By Hayden McBennett, July 14 2016 —
After a long day at university, the last thing I want to think about is working out. But a few weeks ago I decided to kick that habit and take a stab at one of the newer fitness trends offered in the city this summer. My destination of choice was Barre Belle — a trendy newcomer to Calgary’s expanding boutique fitness scene, located in the heart of downtown.
The reception area resembles any other spin or barre studio — clean and modern, yet somehow still edgy. Most importantly though, the place is Instagrammable for those like myself who are looking to prove they can offset a weekend of binge drinking with semi-regular bouts of physical activity.
Inside is a small selection of S’well water bottles and the kind of athletic gear that Kylie Jenner might wear to a workout. The studio is quaint and peaceful. There were only two staff present — one instructs the class while the other signs in guests. Based purely on the size of the place, any more would be overkill.
There were about 15 participants in my class. The room was painted ivory with black moulding, but otherwise resembled the dance studios from my childhood — floor-to-ceiling mirrors, big open windows and, of course, the illustrious ballet barre.
We were immediately instructed to grab two weights — ranging from 2.5-pounds to five-pounds each — and a red resistance band that initially seemed harmless. The instructor, Anna Kozicky, cheerfully instructed us that the class would begin with some light cardio and stretching.

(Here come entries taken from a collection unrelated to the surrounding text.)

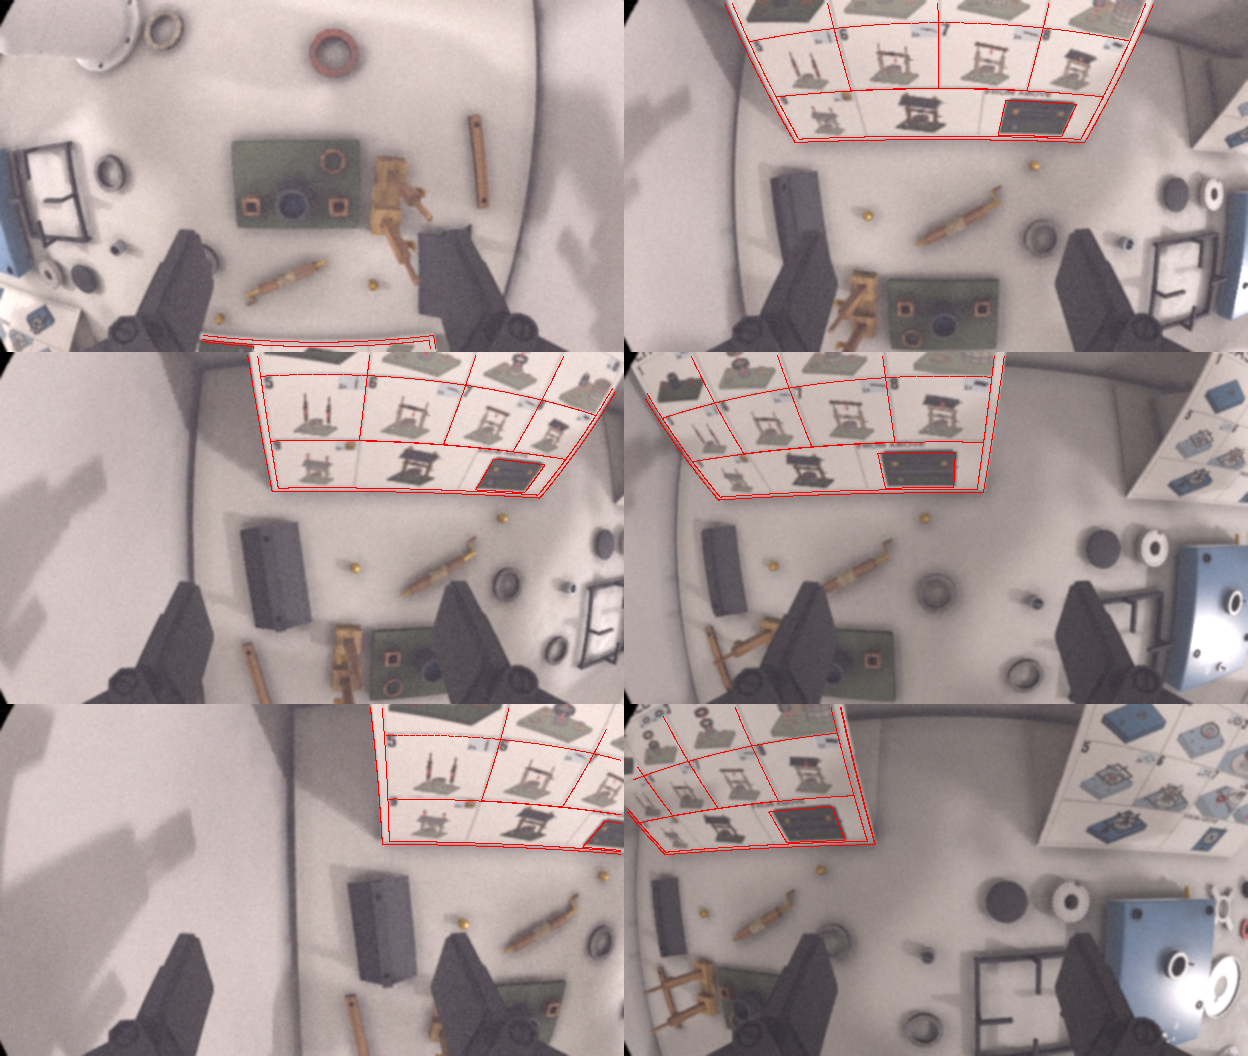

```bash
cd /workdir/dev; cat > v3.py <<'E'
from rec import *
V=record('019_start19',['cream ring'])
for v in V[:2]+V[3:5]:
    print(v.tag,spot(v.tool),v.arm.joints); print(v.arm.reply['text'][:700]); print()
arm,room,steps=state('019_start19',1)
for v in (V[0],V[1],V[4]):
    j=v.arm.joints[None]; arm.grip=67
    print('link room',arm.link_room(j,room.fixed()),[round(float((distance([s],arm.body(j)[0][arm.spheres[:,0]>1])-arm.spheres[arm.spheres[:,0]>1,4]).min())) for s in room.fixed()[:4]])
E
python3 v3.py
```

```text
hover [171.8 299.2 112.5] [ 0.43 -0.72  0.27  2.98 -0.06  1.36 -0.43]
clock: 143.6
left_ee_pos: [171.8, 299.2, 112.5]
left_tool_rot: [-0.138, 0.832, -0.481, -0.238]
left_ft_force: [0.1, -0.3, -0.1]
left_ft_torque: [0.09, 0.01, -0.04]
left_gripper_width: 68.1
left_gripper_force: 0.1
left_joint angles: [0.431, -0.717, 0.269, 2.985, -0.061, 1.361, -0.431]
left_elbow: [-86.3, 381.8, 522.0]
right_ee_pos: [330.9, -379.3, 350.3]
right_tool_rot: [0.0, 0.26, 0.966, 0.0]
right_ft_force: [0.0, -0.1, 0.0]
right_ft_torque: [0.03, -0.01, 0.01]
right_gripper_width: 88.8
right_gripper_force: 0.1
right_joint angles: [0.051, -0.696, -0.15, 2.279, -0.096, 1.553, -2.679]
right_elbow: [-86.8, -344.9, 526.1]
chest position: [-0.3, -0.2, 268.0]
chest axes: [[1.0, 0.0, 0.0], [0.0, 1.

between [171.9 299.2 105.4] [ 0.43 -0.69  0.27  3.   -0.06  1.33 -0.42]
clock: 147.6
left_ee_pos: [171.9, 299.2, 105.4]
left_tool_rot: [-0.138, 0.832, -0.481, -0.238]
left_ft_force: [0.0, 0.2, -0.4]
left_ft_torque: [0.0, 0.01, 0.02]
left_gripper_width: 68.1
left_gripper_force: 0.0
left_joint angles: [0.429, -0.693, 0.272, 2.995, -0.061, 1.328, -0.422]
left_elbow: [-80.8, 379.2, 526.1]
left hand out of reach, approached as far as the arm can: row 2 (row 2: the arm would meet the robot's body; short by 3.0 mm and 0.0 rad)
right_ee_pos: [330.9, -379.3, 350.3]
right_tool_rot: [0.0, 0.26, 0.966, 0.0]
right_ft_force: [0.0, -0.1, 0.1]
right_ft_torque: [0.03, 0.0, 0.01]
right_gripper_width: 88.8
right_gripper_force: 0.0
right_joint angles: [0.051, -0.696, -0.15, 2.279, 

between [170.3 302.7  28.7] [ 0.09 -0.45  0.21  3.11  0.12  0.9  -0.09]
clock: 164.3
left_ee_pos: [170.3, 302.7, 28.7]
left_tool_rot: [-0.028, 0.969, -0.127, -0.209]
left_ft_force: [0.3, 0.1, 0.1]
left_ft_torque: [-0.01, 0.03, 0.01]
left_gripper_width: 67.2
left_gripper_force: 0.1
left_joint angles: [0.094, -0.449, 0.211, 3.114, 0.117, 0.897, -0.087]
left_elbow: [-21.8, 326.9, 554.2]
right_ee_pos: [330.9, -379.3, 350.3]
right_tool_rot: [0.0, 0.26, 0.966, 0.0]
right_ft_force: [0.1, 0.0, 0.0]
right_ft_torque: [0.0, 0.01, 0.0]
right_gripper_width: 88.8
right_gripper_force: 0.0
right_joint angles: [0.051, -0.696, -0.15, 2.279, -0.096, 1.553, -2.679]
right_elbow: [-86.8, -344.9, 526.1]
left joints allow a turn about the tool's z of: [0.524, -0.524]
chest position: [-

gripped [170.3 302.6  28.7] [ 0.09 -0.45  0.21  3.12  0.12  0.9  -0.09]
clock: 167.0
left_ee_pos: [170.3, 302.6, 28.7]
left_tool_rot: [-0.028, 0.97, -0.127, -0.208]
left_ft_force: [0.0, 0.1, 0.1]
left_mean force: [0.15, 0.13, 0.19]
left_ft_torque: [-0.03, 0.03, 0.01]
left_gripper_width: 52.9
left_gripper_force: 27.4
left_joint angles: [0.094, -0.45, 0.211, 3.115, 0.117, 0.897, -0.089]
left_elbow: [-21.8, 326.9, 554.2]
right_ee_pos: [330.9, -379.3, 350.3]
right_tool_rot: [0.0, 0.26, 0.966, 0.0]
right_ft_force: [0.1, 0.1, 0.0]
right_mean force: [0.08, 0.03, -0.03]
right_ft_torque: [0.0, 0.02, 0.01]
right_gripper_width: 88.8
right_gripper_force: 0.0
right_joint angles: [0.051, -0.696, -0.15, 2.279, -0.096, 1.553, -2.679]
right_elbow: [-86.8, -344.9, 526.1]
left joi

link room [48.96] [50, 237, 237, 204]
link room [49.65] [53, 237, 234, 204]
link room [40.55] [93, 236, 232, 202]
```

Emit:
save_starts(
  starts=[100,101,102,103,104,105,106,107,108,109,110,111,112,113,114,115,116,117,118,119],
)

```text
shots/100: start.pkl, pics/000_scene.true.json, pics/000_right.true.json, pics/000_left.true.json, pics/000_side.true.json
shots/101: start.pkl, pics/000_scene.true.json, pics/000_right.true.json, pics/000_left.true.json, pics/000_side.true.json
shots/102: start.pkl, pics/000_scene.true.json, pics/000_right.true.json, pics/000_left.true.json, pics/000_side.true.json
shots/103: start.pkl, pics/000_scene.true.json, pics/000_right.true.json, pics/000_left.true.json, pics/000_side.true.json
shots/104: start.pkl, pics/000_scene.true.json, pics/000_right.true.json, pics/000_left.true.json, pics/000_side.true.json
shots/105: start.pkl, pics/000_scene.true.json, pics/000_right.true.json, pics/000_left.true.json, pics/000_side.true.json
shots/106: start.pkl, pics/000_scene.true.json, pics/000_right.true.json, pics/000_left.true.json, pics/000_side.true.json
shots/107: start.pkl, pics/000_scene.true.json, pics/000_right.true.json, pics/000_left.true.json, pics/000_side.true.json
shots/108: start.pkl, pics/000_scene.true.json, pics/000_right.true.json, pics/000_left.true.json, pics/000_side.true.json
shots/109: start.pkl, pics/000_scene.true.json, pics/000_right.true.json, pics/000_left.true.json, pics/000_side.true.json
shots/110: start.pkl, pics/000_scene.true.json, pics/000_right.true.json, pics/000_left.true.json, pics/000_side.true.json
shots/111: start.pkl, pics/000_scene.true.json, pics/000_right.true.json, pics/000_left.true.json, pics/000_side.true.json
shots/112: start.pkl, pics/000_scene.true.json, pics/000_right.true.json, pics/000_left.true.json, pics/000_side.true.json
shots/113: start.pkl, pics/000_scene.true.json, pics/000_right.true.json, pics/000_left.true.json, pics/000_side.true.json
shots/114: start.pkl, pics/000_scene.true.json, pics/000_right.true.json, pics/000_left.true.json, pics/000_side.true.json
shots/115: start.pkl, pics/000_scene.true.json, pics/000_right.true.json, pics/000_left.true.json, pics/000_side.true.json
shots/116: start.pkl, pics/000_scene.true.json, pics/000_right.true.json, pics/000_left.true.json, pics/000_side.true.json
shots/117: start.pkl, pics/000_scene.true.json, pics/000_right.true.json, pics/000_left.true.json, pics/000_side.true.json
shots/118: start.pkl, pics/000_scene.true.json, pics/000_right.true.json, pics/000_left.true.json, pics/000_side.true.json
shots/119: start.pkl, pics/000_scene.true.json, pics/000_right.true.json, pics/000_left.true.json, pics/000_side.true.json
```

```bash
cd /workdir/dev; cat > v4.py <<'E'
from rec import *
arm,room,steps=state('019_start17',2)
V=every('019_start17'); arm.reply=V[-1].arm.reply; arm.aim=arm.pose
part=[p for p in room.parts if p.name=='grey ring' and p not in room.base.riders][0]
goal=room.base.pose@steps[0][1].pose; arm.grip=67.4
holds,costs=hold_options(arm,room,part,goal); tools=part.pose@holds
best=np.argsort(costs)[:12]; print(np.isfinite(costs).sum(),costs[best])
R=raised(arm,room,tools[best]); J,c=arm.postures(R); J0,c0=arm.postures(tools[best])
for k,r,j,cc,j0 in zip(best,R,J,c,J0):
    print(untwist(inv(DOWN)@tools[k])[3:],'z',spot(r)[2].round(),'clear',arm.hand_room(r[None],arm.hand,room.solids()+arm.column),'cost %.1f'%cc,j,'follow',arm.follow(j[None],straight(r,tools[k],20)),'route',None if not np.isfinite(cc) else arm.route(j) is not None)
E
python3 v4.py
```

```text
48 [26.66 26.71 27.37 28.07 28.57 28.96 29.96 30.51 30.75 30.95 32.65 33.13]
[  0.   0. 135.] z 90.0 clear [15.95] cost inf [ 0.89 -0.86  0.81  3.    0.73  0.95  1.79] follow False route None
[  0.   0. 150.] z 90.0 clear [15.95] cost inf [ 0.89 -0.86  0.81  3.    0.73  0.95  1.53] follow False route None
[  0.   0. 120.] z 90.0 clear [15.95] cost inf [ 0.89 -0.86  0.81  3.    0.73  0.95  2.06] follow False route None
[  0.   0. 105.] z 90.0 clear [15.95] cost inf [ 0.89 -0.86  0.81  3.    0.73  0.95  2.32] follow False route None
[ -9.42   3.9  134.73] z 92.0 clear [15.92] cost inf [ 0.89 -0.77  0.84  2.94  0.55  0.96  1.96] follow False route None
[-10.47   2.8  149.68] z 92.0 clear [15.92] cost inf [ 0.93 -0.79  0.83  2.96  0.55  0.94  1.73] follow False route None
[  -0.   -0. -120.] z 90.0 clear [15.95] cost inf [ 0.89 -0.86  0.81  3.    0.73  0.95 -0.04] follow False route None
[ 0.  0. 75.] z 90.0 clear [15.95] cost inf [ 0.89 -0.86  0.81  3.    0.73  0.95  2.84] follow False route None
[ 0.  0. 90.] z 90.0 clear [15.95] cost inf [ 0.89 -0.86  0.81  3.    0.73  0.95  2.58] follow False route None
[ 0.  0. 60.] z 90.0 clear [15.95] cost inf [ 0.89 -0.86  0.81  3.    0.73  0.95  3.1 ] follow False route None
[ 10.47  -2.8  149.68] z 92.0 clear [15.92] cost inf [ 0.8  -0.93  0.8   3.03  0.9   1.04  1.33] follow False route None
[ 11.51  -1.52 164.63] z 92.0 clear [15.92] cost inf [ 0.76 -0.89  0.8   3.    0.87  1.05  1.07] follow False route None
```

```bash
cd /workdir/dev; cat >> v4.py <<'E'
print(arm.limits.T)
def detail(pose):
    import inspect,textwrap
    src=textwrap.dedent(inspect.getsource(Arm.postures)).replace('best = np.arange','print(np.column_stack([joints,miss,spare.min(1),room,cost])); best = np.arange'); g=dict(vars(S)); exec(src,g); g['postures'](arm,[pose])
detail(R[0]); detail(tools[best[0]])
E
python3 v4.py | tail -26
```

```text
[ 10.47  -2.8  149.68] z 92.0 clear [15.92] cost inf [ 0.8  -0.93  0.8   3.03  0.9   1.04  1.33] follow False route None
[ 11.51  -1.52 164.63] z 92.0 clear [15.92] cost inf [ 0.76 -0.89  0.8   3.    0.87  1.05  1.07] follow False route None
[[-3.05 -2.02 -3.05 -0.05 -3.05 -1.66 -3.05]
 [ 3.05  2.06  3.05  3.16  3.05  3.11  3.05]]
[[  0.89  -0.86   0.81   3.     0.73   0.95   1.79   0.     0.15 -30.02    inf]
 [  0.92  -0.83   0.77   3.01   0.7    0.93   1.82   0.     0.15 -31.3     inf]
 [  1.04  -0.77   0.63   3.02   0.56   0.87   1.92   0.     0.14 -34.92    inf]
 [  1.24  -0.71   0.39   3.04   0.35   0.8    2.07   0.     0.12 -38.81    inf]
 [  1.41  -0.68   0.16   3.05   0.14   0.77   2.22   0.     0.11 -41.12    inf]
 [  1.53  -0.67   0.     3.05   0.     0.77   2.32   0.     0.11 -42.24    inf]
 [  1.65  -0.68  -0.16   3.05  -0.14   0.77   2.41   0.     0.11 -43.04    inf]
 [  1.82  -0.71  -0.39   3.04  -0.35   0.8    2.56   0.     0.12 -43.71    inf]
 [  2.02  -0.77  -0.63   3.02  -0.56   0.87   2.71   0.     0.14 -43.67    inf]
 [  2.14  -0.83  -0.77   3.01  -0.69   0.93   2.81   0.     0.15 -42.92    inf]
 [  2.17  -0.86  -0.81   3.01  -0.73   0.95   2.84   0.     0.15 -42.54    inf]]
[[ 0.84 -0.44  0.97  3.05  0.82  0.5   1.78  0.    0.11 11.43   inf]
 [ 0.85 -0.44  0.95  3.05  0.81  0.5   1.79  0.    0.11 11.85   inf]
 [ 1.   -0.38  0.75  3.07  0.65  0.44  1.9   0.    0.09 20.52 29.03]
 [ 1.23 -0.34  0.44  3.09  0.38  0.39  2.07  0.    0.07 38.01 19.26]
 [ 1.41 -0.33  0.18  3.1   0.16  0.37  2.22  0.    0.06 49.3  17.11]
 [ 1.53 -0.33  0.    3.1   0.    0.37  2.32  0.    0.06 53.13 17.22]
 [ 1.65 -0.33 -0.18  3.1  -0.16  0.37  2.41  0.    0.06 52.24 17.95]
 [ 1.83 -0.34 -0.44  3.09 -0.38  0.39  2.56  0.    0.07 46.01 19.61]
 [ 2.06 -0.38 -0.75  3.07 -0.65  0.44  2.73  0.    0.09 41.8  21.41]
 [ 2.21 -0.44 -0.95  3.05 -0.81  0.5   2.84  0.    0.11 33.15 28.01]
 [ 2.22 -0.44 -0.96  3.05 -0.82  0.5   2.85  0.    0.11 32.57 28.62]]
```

Aware of my physical limitations in terms of strength, I had opted for the 2.5-pound weights thinking that I could at the very least follow through with anything Kozicky decided to throw at me. This was not the case.
A mix of dynamic cardio exercise left me — along with the rest of the back-row dwellers — sucking in air for dear life.
After 20 minutes of hell, Kozicky fluttered over to the bar like she had been doing this her entire life. Following her example, the rest of us hobbled over like a herd of wounded animals.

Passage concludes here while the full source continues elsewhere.